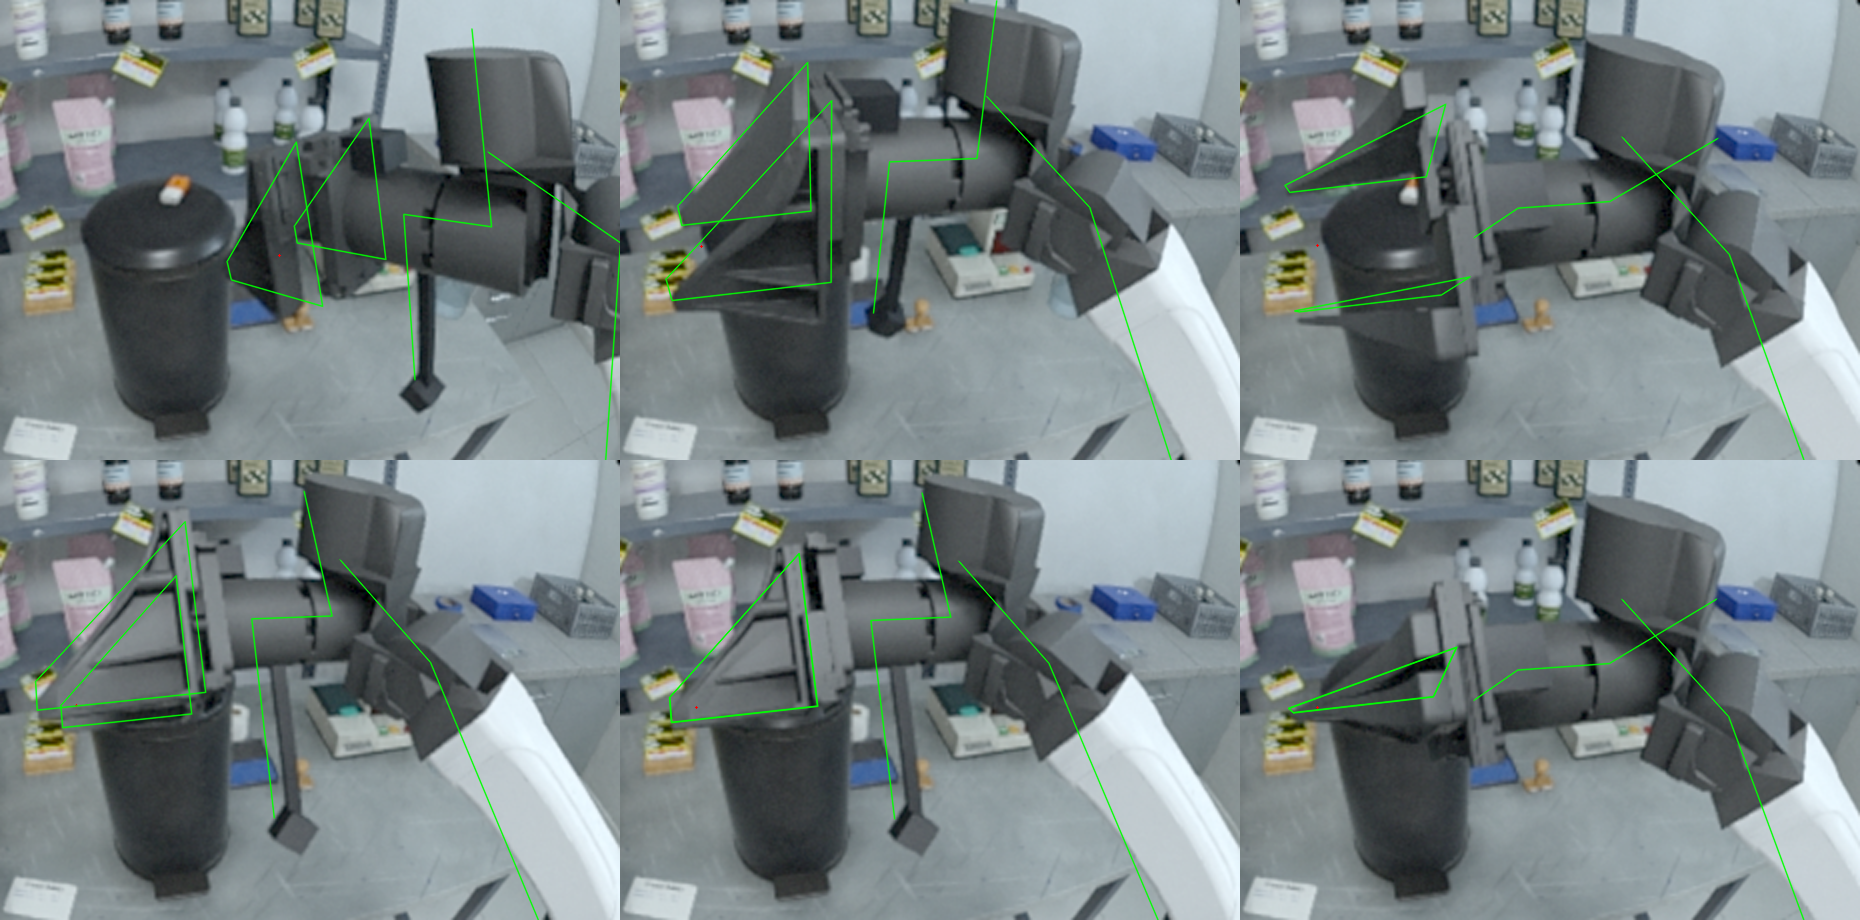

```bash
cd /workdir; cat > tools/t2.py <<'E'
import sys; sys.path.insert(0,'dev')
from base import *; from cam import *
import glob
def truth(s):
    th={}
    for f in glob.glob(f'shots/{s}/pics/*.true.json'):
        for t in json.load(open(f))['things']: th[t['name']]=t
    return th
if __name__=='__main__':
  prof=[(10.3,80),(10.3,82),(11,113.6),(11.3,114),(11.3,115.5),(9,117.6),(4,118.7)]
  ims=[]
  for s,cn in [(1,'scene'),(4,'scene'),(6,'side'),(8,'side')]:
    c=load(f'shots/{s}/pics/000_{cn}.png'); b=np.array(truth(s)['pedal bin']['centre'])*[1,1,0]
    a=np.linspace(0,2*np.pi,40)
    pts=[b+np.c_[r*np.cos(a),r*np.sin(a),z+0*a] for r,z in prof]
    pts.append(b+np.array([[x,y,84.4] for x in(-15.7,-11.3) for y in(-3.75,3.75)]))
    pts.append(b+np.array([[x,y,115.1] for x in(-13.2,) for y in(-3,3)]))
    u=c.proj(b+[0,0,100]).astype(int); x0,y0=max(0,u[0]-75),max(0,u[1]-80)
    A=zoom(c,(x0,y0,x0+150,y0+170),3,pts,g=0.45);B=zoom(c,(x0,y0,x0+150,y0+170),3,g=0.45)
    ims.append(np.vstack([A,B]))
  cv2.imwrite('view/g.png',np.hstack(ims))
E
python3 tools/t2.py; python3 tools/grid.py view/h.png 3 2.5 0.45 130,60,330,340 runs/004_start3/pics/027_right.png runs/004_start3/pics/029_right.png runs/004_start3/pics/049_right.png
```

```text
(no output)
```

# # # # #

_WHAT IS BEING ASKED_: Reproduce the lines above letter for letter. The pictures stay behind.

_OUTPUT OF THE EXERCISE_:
```bash
cd /workdir; cat > tools/t2.py <<'E'
import sys; sys.path.insert(0,'dev')
from base import *; from cam import *
import glob
def truth(s):
    th={}
    for f in glob.glob(f'shots/{s}/pics/*.true.json'):
        for t in json.load(open(f))['things']: th[t['name']]=t
    return th
if __name__=='__main__':
  prof=[(10.3,80),(10.3,82),(11,113.6),(11.3,114),(11.3,115.5),(9,117.6),(4,118.7)]
  ims=[]
  for s,cn in [(1,'scene'),(4,'scene'),(6,'side'),(8,'side')]:
    c=load(f'shots/{s}/pics/000_{cn}.png'); b=np.array(truth(s)['pedal bin']['centre'])*[1,1,0]
    a=np.linspace(0,2*np.pi,40)
    pts=[b+np.c_[r*np.cos(a),r*np.sin(a),z+0*a] for r,z in prof]
    pts.append(b+np.array([[x,y,84.4] for x in(-15.7,-11.3) for y in(-3.75,3.75)]))
    pts.append(b+np.array([[x,y,115.1] for x in(-13.2,) for y in(-3,3)]))
    u=c.proj(b+[0,0,100]).astype(int); x0,y0=max(0,u[0]-75),max(0,u[1]-80)
    A=zoom(c,(x0,y0,x0+150,y0+170),3,pts,g=0.45);B=zoom(c,(x0,y0,x0+150,y0+170),3,g=0.45)
    ims.append(np.vstack([A,B]))
  cv2.imwrite('view/g.png',np.hstack(ims))
E
python3 tools/t2.py; python3 tools/grid.py view/h.png 3 2.5 0.45 130,60,330,340 runs/004_start3/pics/027_right.png runs/004_start3/pics/029_right.png runs/004_start3/pics/049_right.png
```

```text
(no output)
```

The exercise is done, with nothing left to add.